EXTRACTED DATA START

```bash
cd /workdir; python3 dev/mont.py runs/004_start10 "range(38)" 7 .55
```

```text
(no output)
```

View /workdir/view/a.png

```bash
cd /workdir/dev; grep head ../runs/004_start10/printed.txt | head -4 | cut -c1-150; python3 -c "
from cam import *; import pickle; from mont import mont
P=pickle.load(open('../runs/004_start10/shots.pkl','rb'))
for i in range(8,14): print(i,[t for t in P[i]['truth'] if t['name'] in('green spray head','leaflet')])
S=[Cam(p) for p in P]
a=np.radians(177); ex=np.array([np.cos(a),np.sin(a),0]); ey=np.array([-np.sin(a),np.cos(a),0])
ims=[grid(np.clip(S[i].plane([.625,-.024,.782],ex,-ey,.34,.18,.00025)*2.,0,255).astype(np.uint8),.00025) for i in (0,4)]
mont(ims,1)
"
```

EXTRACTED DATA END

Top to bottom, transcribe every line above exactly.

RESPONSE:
```bash
cd /workdir; python3 dev/mont.py runs/004_start10 "range(38)" 7 .55
```

```text
(no output)
```

View /workdir/view/a.png

```bash
cd /workdir/dev; grep head ../runs/004_start10/printed.txt | head -4 | cut -c1-150; python3 -c "
from cam import *; import pickle; from mont import mont
P=pickle.load(open('../runs/004_start10/shots.pkl','rb'))
for i in range(8,14): print(i,[t for t in P[i]['truth'] if t['name'] in('green spray head','leaflet')])
S=[Cam(p) for p in P]
a=np.radians(177); ex=np.array([np.cos(a),np.sin(a),0]); ey=np.array([-np.sin(a),np.cos(a),0])
ims=[grid(np.clip(S[i].plane([.625,-.024,.782],ex,-ey,.34,.18,.00025)*2.,0,255).astype(np.uint8),.00025) for i in (0,4)]
mont(ims,1)
"
```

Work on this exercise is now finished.